Ascoviruses (family Ascoviridae) are double-stranded DNA viruses with circular genomes that attack lepidopterans, where they produce large, enveloped virions, 150 by 400 nm, and cause a chronic, fatal disease with a cytopathology resembling that of apoptosis. After infection, host cell DNA is degraded, the nucleus fragments, and the cell then cleaves into large virion-containing vesicles. These vesicles and virions circulate in the hemolymph, where they are acquired by parasitic wasps during oviposition and subsequently transmitted to new hosts. To develop a better understanding of ascovirus biology, we sequenced the genome of the type species Spodoptera frugiperda ascovirus 1a (SfAV-1a). The genome consisted of 156,922 bp, with a G+C ratio of 49.2%, and contained 123 putative open reading frames coding for a variety of enzymes and virion structural proteins, of which tentative functions were assigned to 44. Among the most interesting enzymes, due to their potential role in apoptosis and viral vesicle formation, were a caspase, a cathepsin B, several kinases, E3 ubiquitin ligases, and especially several enzymes involved in lipid metabolism, including a fatty acid elongase, a sphingomyelinase, a phosphate acyltransferase, and a patatin-like phospholipase. Comparison of SfAV-1a proteins with those of other viruses showed that 10% were orthologs of Chilo iridescent virus proteins, the highest correspondence with any virus, providing further evidence that ascoviruses evolved from a lepidopteran iridovirus. The SfAV-1a genome sequence will facilitate the determination of how ascoviruses manipulate apoptosis to generate the novel virion-containing vesicles characteristic of these viruses and enable study of their origin and evolution.

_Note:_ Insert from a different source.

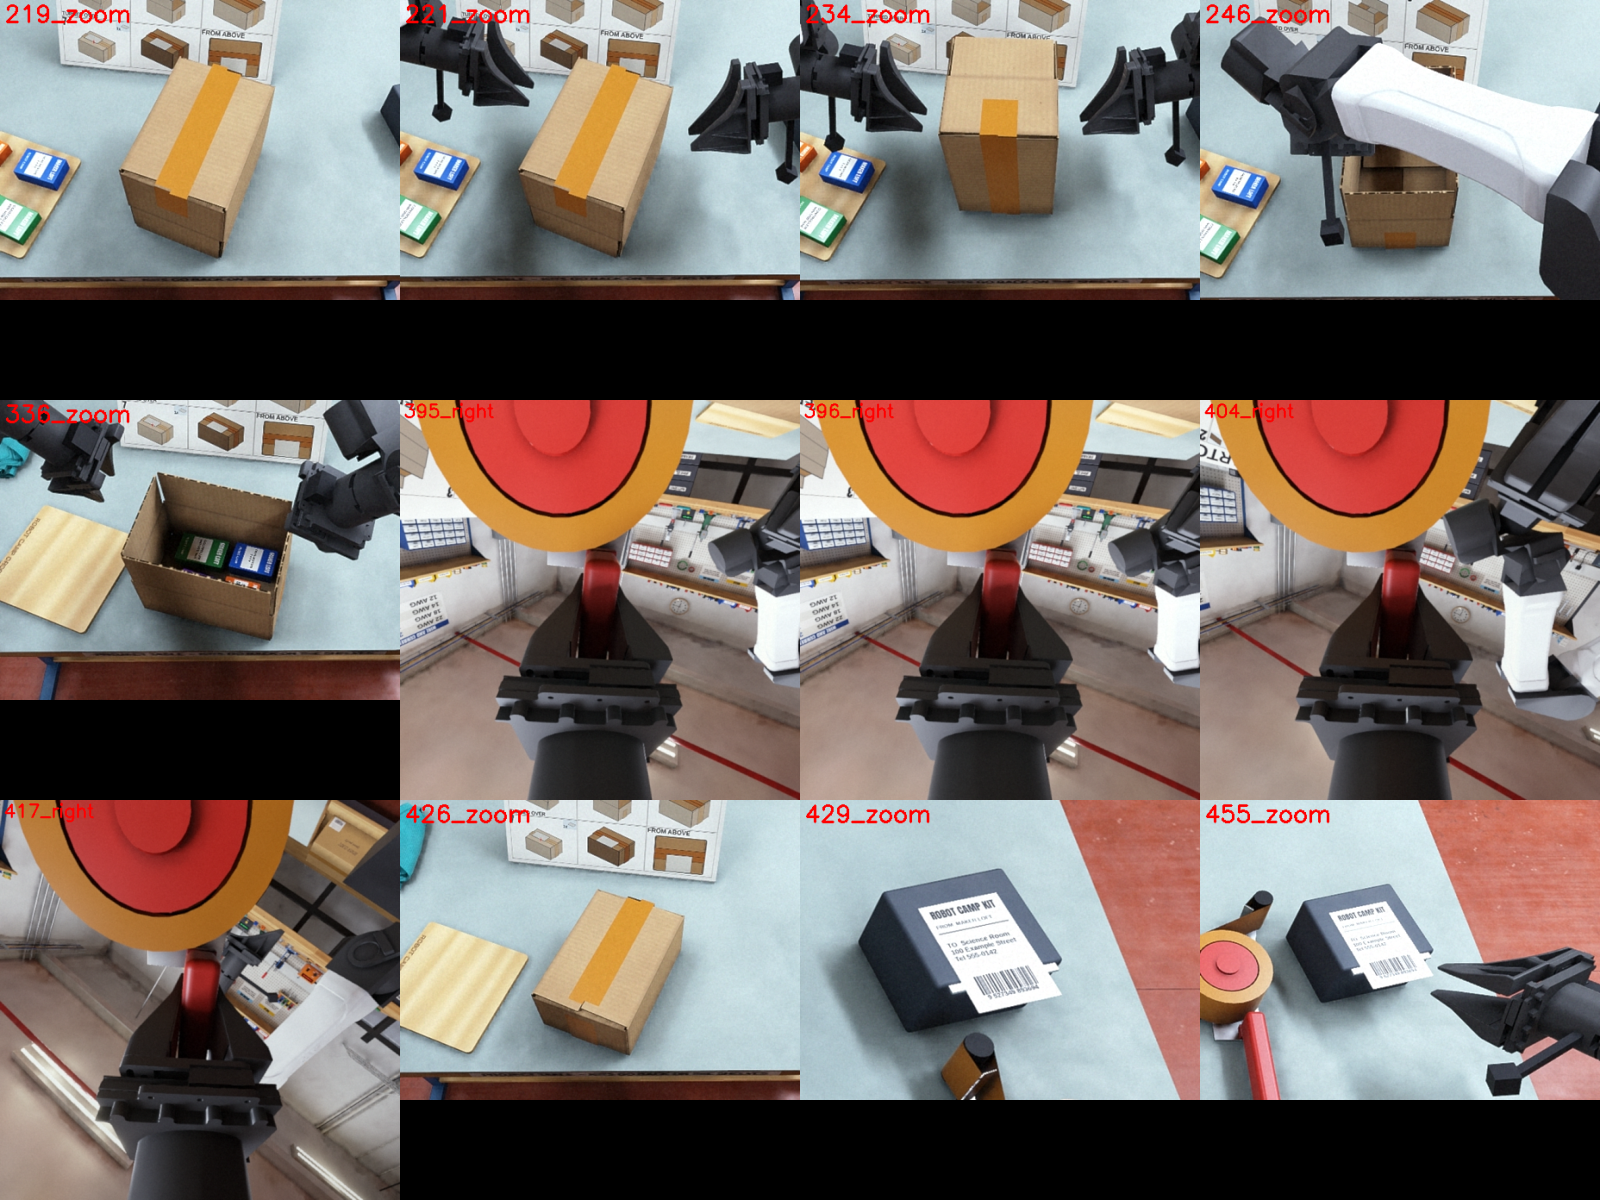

A viral caspase contributes to modified apoptosis for virus transmission.

The Spodoptera frugiperda ascovirus, a DNA virus that attacks lepidopterans, codes for an executioner caspase synthesized by 9 h after infection of Sf21 cells. This caspase alone induces apoptosis in insect cells and, during viral replication in vivo, contributes to a novel cell cleavage process in which developing apoptotic bodies are rescued by the virus and differentiate to form large vesicles in which virions assemble. These viral vesicles disseminate to the blood, where they are acquired during egg-laying by parasitic wasps that transmit the virus. No other viruses encode caspases or form such modified apoptotic bodies, suggesting this caspase plays a direct role in cell partitioning that facilitates viral reproduction and transmission.